Einen Besuch aus Berlin stattete MdB Dr. Max Stadler (FDP), Parlamentarischer Staatssekretär bei der Bundesministerin der Justiz, der Hochschule Amberg-Weiden am 21. Juli 2010 in Amberg ab. Die Gesprächsinhalte reichten vom aktuellen Profil über die Entwicklung der Hochschule bis hin zur Umsetzung des Bologna-Prozesses mit dem neuen System der Studienabschlüsse Bachelor und Master. Einen besonderen Stellenwert nahm vor diesem Hintergrund der bundesweit einmalige, im Jahr 1999 gegründete Studiengang Patentingenieurwesen ein, der bislang noch mit dem Diplom-Abschluss geführt wird.

Von links: Vizepräsidentin Prof. Dr. Andrea Klug, Staatssekretär Dr. Max Stadler, Prof. Dr. Ursula Versch, Vizepräsident Prof. Dr. Reiner Anselstetter, Kanzler Ludwig von Stern.

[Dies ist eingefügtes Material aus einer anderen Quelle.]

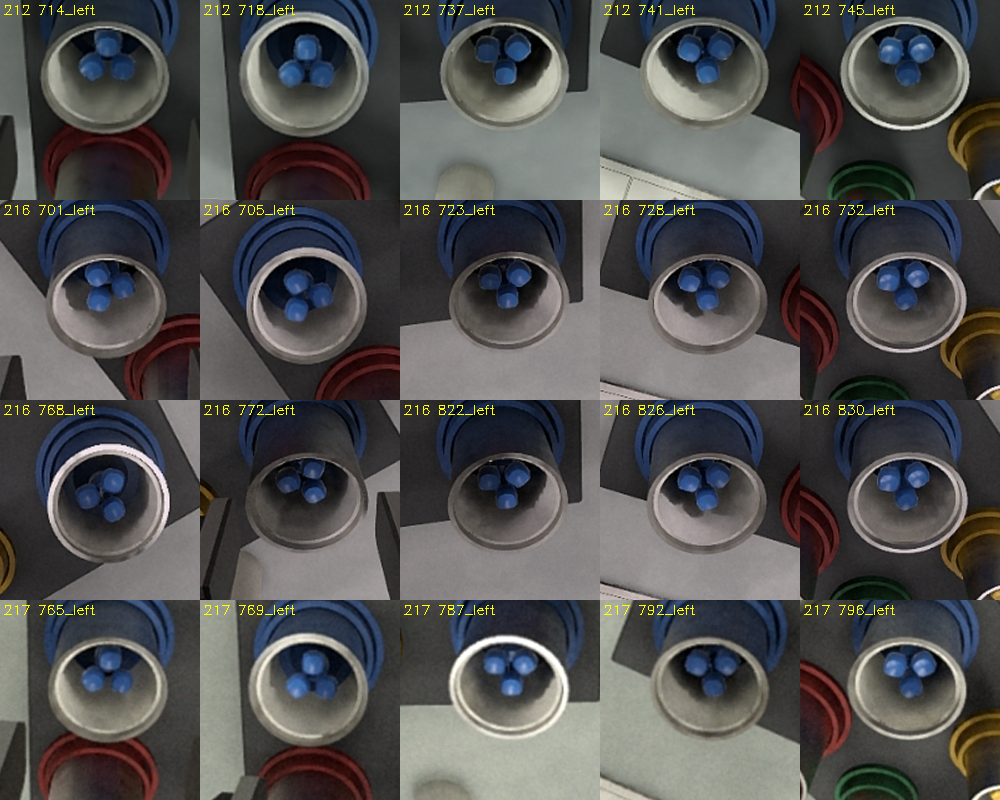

Mit der geplanten Umstellung des Patentingenieurwesens auf einen Bachelor-Studiengang ist auch die Frage verbunden, welche entsprechenden Zulassungsvoraussetzungen für eine mögliche, spätere Prüfung zum deutschen Patentanwalt hiermit einhergehen, um dies in der Struktur des Bachelor-Studiengangs entsprechend zu berücksichtigen, denn: „Die Hochschule Amberg-Weiden hat das Ziel der bestmöglichen inhaltlichen Gestaltung auch eines Bachelor-Studiums im Patentingenieurwesen. Das einzigartige Profil des Studiengangs mit seiner Kombination von technischer, juristischer und betriebswirtschaftlicher Ausbildung soll erhalten bleiben“, so die Gesprächsteilnehmer seitens der Hochschule Amberg-Weiden, Vizepräsidentin Prof. Dr. Andrea Klug, Vizepräsident Prof. Dr. Reiner Anselstetter, Prof. Dr. Ursula Versch (Studiengangsleiterin Patentingenieurwesen), Kanzler Ludwig von Stern und Dr. Wolfgang Weber.

 

Staatssekretär Dr. Max Stadler unterstrich die bedeutende Rolle der HAW für die Hochschulregion: „Die Hochschule Amberg-Weiden hat eine enorme regionale Bedeutung. Die geplante Umstellung des Alleinstellungsmerkmals Patentingenieurwesen auf den Bachelor-Abschluss im Zuge des Bologna-Prozesses wird den Absolventinnen und Absolventen keine beruflichen Chancen in der Weiterqualifizierung zum deutschen Patentanwalt verbauen“, so Dr. Max Stadler.